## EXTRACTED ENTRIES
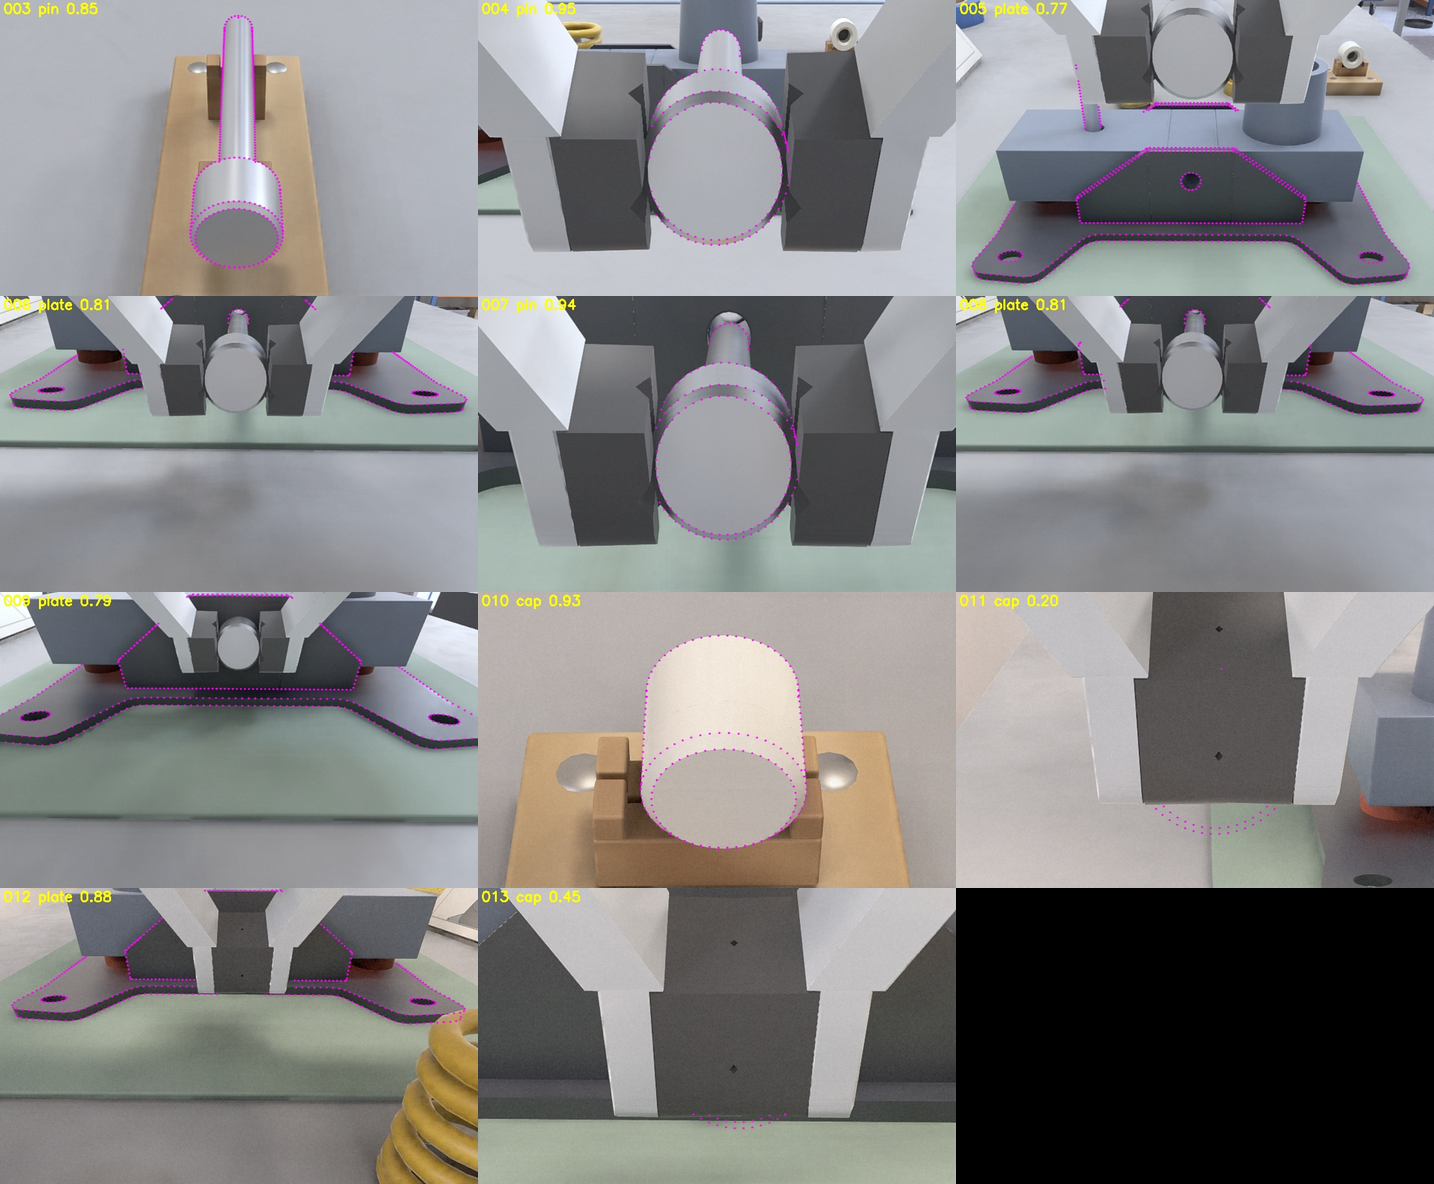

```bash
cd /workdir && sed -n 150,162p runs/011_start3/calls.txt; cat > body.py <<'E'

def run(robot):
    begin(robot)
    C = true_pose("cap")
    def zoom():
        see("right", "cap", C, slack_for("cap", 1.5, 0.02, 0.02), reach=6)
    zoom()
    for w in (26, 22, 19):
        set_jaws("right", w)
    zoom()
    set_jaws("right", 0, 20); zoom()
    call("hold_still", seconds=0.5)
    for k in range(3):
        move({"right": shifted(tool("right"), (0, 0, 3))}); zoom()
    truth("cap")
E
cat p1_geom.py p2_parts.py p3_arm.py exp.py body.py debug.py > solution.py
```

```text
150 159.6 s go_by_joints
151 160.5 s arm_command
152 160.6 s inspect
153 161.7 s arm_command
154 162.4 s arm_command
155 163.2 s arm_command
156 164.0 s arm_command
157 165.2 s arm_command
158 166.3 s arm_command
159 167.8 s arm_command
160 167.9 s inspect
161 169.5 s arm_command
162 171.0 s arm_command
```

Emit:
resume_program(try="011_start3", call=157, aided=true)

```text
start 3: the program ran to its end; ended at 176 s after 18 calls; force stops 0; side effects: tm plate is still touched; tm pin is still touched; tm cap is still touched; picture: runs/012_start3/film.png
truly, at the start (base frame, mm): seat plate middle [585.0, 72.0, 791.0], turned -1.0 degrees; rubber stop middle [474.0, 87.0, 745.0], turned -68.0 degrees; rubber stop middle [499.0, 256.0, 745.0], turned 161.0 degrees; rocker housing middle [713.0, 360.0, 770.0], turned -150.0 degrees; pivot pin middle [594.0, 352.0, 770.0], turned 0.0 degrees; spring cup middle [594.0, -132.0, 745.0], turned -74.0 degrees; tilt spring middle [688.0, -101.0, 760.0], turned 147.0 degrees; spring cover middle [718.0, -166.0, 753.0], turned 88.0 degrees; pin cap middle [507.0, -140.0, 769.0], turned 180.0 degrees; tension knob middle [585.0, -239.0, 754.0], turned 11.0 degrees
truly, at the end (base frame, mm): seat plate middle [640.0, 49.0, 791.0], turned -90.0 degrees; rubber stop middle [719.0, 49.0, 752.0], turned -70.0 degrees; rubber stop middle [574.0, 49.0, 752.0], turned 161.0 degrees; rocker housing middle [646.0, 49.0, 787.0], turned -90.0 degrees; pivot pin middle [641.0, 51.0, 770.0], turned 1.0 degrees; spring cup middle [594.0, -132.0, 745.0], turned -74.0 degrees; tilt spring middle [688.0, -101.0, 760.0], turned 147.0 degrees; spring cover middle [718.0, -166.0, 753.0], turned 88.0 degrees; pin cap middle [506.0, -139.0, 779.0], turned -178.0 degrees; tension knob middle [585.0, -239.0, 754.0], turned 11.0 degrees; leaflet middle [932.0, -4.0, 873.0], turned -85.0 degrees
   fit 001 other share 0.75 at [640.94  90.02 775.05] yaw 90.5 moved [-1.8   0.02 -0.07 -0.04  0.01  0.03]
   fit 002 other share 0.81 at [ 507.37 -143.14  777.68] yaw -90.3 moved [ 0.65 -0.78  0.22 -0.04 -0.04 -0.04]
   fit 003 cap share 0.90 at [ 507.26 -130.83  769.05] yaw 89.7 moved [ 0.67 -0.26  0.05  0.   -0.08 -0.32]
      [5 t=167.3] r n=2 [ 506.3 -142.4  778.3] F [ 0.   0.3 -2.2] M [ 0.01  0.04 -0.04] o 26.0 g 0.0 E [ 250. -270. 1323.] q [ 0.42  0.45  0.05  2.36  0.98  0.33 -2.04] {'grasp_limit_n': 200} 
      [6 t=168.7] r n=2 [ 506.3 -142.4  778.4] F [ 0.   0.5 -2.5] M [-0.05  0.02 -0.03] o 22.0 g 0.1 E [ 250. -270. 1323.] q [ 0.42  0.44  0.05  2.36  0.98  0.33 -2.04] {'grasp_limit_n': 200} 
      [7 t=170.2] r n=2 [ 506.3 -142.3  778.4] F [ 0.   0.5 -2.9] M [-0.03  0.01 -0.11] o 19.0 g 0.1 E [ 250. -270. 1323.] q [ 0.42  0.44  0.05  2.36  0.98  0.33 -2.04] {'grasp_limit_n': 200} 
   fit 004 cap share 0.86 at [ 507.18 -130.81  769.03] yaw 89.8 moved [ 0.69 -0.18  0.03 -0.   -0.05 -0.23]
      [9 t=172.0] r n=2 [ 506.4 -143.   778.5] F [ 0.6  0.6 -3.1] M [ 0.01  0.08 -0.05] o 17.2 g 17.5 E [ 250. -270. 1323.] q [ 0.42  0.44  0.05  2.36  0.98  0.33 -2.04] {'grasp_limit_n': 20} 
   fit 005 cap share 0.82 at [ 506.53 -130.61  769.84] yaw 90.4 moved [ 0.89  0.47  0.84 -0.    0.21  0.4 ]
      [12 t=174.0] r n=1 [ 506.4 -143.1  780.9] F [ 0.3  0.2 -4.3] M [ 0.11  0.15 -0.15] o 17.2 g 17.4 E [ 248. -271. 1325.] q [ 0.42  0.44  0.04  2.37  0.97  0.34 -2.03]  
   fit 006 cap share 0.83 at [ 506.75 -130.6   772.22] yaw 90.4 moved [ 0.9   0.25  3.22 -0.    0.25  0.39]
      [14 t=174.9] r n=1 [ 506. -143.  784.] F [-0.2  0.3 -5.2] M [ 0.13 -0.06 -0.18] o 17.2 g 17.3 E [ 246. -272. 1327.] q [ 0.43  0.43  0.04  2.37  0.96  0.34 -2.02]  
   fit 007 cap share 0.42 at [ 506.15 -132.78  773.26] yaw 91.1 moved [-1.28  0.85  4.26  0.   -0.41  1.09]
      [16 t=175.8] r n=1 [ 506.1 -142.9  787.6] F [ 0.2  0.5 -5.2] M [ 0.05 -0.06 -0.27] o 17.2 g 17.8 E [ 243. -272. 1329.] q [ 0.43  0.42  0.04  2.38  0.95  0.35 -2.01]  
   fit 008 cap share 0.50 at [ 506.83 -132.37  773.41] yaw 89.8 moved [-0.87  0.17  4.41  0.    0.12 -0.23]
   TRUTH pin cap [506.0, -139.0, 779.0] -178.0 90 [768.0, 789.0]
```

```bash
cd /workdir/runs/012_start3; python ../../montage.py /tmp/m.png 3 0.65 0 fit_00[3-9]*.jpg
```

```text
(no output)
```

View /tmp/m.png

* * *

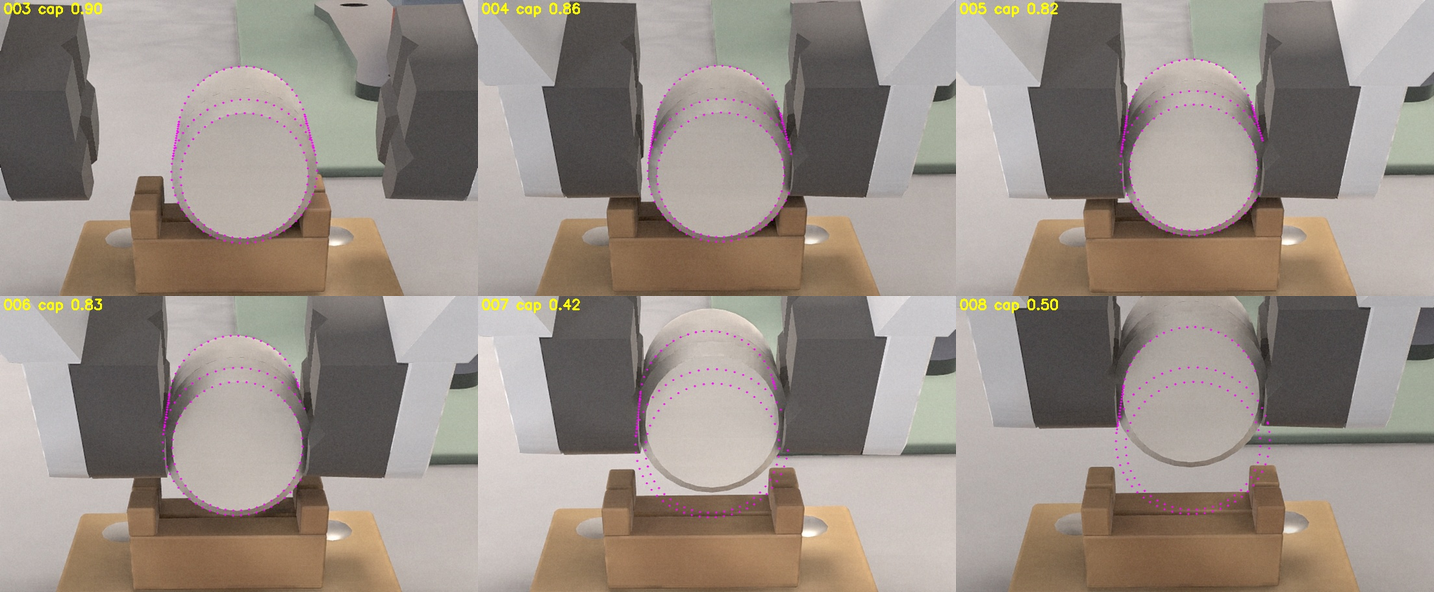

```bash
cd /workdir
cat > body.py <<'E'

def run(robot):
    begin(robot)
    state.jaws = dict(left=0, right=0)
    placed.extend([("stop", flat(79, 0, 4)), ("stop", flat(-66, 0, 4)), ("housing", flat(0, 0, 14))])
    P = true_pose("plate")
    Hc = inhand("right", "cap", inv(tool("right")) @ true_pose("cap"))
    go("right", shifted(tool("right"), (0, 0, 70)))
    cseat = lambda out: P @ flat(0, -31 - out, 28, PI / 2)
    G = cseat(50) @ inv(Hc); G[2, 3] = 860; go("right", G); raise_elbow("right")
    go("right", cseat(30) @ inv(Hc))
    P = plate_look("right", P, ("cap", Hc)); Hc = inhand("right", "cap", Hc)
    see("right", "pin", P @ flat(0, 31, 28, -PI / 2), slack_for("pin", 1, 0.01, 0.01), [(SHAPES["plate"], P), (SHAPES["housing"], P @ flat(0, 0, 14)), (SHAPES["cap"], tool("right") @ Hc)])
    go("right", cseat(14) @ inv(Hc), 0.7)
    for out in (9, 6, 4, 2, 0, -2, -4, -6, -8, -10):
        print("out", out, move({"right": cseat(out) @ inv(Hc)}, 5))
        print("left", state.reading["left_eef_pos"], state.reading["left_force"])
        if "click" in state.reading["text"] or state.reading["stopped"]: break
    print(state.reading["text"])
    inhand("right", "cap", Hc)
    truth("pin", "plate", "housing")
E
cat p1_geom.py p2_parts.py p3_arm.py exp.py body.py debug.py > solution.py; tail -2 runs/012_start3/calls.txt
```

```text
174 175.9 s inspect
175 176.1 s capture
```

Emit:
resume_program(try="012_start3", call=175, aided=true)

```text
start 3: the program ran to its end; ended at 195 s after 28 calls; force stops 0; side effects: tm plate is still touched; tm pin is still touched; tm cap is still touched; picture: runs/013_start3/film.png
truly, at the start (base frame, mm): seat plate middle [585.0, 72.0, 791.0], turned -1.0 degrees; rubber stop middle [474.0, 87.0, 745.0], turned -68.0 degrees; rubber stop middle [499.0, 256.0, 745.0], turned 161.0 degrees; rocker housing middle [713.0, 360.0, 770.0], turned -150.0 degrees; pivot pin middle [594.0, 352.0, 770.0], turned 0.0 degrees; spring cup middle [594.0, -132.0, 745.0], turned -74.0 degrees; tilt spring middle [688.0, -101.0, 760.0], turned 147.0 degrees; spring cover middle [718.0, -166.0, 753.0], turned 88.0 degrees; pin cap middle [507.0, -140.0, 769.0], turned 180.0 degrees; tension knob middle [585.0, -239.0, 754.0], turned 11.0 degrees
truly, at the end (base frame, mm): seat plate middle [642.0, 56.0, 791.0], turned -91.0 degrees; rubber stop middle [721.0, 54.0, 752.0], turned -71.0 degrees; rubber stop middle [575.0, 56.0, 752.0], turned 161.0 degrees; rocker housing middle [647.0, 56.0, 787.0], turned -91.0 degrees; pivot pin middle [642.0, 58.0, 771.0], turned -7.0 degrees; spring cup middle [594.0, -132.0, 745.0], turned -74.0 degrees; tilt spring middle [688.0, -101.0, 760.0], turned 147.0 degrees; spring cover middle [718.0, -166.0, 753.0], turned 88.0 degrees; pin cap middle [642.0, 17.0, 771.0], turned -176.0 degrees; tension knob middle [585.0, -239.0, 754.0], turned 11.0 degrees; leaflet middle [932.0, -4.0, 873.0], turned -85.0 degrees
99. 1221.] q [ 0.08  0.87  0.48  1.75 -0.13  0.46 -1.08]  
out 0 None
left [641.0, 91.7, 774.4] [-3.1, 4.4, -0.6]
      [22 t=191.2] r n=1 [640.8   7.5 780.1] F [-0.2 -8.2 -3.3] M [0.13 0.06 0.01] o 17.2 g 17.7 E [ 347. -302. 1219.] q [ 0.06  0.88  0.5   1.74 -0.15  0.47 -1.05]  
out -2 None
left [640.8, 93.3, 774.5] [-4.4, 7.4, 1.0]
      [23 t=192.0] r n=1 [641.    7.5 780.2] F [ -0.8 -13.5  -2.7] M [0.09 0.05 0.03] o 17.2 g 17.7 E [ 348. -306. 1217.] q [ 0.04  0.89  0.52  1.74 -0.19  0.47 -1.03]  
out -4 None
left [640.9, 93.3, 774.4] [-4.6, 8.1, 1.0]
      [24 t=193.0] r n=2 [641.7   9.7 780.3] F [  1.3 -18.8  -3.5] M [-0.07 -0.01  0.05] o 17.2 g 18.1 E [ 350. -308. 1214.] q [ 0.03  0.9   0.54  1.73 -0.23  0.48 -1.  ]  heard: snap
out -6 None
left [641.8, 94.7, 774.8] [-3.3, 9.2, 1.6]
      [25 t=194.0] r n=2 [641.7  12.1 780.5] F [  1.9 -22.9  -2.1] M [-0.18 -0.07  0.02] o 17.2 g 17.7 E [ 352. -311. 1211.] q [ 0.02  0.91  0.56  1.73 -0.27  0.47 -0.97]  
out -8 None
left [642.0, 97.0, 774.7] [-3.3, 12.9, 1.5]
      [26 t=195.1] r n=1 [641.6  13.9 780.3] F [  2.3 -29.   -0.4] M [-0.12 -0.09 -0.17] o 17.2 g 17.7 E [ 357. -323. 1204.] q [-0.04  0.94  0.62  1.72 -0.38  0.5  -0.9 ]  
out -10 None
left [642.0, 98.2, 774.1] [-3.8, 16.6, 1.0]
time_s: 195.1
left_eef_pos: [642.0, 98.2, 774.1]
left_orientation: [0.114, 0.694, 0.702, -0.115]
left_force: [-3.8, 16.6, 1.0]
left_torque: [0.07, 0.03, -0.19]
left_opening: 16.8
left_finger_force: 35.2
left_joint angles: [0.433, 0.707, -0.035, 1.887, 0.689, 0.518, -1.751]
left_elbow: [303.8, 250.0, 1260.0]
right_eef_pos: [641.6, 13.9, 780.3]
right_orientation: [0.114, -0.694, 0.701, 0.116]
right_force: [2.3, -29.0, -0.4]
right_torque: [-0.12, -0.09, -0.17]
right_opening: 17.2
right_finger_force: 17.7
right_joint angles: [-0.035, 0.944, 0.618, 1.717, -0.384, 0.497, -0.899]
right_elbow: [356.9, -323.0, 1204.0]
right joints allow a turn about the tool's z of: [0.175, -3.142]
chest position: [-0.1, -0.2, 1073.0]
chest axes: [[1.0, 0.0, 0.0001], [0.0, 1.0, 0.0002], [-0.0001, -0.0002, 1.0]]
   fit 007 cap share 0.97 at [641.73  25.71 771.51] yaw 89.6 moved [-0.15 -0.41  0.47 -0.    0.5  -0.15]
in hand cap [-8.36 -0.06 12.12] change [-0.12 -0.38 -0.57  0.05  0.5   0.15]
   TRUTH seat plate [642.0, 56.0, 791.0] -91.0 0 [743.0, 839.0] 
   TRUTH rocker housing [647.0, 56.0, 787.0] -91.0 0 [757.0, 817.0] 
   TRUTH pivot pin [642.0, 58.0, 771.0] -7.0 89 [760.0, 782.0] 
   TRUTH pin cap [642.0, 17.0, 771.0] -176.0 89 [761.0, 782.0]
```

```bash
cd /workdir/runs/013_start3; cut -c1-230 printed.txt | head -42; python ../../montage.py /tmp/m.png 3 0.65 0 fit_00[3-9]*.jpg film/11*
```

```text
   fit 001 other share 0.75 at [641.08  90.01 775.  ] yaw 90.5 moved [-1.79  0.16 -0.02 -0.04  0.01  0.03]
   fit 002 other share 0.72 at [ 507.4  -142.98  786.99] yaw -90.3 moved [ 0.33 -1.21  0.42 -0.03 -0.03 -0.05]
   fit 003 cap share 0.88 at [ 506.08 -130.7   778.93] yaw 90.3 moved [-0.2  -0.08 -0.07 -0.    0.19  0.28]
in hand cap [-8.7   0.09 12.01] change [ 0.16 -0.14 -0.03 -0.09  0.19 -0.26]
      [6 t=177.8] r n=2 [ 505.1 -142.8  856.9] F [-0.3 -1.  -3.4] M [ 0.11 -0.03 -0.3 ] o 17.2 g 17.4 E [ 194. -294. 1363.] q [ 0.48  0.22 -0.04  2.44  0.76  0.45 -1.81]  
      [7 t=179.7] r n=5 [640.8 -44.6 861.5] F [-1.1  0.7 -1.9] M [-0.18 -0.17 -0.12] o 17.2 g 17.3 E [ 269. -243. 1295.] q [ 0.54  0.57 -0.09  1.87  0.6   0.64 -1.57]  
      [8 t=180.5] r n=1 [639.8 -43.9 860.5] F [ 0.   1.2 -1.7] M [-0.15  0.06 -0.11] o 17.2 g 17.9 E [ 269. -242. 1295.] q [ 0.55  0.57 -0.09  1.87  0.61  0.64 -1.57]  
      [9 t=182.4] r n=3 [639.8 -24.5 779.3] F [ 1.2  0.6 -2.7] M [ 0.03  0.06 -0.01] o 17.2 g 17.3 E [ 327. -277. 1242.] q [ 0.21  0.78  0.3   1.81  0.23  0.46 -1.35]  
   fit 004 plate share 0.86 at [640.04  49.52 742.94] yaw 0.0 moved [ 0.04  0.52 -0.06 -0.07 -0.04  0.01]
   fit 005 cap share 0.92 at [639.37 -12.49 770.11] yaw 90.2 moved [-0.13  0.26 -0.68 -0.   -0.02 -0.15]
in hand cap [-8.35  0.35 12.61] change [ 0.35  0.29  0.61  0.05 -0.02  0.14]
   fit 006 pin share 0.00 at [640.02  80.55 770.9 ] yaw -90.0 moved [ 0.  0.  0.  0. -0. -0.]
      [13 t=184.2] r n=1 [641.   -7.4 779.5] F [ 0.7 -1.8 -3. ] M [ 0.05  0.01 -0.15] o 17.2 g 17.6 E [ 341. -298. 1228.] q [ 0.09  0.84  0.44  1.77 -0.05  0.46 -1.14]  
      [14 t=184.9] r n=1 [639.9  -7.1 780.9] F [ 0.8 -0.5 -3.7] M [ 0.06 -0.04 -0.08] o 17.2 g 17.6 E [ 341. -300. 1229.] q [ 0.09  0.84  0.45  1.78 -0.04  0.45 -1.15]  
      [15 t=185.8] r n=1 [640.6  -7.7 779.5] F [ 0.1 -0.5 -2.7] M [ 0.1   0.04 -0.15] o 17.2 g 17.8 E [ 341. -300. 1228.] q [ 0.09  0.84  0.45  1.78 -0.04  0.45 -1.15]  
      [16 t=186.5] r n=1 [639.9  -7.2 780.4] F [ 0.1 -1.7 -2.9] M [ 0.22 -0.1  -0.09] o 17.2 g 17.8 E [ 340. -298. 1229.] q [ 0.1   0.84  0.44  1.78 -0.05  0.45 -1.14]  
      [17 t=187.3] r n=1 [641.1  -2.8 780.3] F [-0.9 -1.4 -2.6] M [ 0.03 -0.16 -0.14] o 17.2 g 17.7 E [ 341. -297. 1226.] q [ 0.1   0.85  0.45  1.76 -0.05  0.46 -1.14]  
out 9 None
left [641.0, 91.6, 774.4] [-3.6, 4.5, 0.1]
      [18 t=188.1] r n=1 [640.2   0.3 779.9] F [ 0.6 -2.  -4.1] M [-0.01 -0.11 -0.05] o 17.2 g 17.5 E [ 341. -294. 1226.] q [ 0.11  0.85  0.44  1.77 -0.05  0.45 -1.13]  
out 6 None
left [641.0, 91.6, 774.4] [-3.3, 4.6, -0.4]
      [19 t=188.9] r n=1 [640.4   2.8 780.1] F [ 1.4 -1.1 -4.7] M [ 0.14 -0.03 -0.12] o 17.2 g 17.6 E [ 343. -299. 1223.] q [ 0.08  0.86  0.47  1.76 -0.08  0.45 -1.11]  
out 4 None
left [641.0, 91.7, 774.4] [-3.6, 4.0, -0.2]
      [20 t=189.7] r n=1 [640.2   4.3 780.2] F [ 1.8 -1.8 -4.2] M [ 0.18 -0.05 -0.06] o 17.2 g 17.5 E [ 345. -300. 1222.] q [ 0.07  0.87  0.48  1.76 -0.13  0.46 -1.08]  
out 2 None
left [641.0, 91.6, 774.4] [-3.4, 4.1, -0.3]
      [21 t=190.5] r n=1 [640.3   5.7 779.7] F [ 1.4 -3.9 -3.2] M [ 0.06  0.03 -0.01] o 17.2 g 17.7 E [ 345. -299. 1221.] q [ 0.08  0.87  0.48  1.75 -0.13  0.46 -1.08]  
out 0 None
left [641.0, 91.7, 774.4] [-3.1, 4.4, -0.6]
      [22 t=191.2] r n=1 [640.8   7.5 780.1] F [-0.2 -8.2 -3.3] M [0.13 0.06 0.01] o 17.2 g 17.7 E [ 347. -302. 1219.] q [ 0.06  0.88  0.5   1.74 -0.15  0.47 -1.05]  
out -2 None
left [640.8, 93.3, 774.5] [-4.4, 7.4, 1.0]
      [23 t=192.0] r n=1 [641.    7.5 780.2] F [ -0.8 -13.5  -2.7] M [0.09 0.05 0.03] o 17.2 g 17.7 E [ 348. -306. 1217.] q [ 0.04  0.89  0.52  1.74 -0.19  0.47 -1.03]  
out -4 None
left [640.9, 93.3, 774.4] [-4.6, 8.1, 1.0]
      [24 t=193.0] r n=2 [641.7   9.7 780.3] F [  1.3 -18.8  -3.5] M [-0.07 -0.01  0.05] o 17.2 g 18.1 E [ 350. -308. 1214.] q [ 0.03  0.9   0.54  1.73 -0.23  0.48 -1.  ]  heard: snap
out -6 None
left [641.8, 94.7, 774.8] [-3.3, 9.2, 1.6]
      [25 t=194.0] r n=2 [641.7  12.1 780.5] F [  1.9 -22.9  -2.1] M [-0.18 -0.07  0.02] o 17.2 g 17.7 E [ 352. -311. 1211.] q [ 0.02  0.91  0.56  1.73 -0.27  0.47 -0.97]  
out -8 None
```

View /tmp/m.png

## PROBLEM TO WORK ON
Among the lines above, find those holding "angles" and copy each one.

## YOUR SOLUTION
left_joint angles: [0.433, 0.707, -0.035, 1.887, 0.689, 0.518, -1.751]
right_joint angles: [-0.035, 0.944, 0.618, 1.717, -0.384, 0.497, -0.899]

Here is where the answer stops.